Objective: To measure caval and pulmonary flows at rest and immediately after exercise in patients with total cavopulmonary connection (TCPC).
Design: An observational study using the patients as their own controls.
Setting: Using a combination of magnetic resonance (MR) phase contrast techniques and an MR compatible bicycle ergometer, blood flow was measured in the superior vena cava, the tunnel from the inferior vena cava, and in the left and right pulmonary arteries during rest and on exercise (0.5 W/kg and 1.0 W/kg).

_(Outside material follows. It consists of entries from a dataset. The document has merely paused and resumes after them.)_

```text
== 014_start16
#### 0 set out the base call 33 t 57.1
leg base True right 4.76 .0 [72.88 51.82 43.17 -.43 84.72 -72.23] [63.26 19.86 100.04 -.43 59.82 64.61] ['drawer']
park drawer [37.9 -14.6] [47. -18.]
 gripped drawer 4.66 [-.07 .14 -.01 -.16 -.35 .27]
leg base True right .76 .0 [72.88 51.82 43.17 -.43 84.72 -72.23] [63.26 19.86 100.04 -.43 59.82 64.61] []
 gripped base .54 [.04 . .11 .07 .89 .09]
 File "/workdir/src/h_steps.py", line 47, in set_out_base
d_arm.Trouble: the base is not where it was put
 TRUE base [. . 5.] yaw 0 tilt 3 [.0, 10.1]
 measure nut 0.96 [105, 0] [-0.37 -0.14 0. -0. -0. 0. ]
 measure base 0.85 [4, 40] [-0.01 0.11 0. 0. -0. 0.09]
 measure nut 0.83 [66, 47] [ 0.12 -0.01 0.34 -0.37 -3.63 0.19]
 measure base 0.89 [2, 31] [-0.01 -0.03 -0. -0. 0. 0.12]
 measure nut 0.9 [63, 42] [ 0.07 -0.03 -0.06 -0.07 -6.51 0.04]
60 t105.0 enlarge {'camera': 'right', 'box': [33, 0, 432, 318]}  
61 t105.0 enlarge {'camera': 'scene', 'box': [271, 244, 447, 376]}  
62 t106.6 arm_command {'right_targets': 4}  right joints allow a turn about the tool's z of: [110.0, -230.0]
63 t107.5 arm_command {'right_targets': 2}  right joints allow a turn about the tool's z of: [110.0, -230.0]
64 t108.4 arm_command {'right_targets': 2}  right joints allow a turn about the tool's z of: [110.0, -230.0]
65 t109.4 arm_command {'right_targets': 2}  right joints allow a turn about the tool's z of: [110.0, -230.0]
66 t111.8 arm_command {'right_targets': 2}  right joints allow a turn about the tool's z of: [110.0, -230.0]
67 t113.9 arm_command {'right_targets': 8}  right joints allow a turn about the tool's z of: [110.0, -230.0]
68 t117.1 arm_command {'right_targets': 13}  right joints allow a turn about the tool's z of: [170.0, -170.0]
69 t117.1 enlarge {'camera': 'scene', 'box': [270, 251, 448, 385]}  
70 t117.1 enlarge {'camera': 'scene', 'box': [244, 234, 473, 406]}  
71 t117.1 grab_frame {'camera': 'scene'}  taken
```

Patients: Eleven patients aged 11.4 (4.6) years (mean (SD)) were studied 6.3 (3.8) years after TCPC operation.
Main outcome measures: Volume flow measured in all four branches of the TCPC connection during rest and exercise.
Results: Systemic venous return (inferior vena cava plus superior vena cava) increased from 2.5 (0.1) l/min/m2 (mean (SEM)) to 4.4 (0.4) l/min/m2 (p < 0.05) during exercise, with even distribution to the two pulmonary arteries. At rest, inferior vena caval flow was higher than superior vena caval flow, at 1.4 (0.1) v 1.1 (0.1) l/min/m2 (p < 0.05). During exercise, inferior vena caval flow doubled (to 3.0 (0.3) l/min/m2) while superior vena caval flow only increased slightly (to 1.4 (0.1) l/min/m2) (p < 0.05). The increased blood flow mainly reflected an increase in heart rate. The inferior vena caval to superior vena caval flow ratio was 1.4 (0.1) at rest and increased to 1.8 (0.1) (p < 0.05) at 0.5 W/kg, and to 2.2 (0.2) at 1.0 W/kg (p < 0.05).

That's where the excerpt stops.